May 1st 2020 Action – Because we were in the midst of a pandemic, Cosecha organizers decided to do a car caravan and keep people safe. Here is what we wrote about that day:

Movimiento Cosecha GR was once again demanding driver’s licenses for all, but they also emphasized the fact that immigrant workers are essential workers, particularly migrant workers. Migrant workers do the back breaking work in the fields that puts food on all of our tables, work that is so essential, that without them the food system would collapse. Another important point that Movimiento Cosecha GR made yesterday was that the 11 million undocumented immigrants in the US are not eligible for any of the COVID-19 relief funds coming from the federal government, thus causing even extra hardship for the immigrant families that are already terrorized by law enforcement.

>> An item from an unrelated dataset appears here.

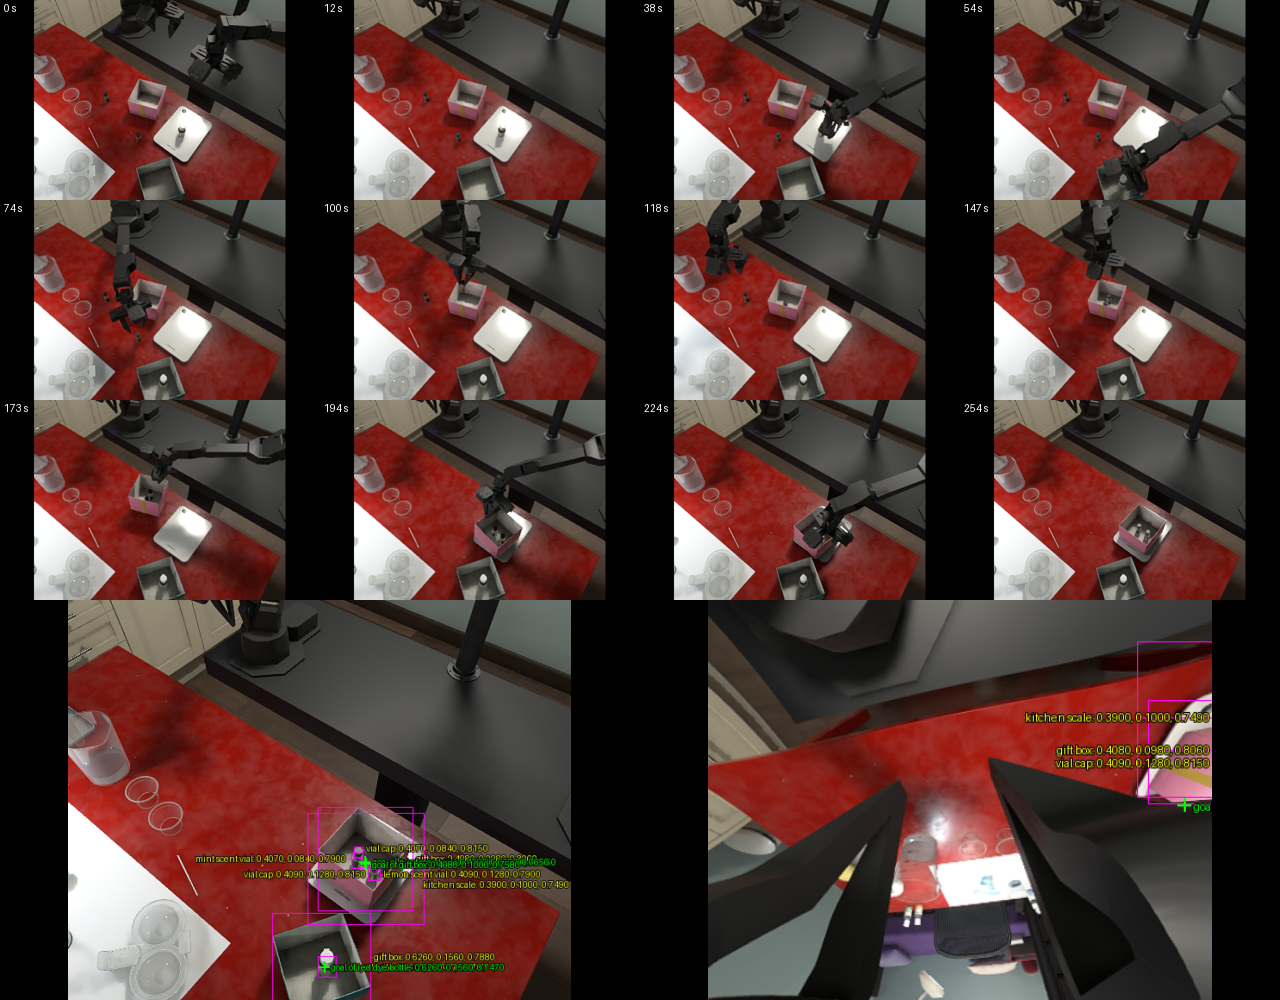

May 1st 2021 Action – Since there was a Democratic Party controlled Congress and White House, Movimiento Cosecha decided to do their May Day action in Washington, DC. They wanted to make the point that Democrats also Deport us!  We interviewed two of the volunteer organizers just after they got back from their time in Washington, DC. We wrote: 

We sat down with two of the Cosecha GR organizers, Gema and Idalia, both of who went to DC last weekend. We asked them four questions: 1) What was the main focus of going to Washington DC, since during the past 4 May Days, the actions have been local; 2) What kind of actions did you organize and take part in during the two days in Washington, DC; 3) There has been a clear drop in attention and support by the ally community since the November Election, what message do you have for allies about why it is important to continue supporting the immigrant justice movement; and 4) Those who went to DC were very energized, so how do you maintain that kind of energy and how do you get more people involved for the fight ahead?

In May 1st 2022, the Cosecha action involved shutting down the northbound traffic on US 131 for about 20 minutes, along with a march near the same area and community gathering at Clemente Park in the southwest part of Grand Rapids.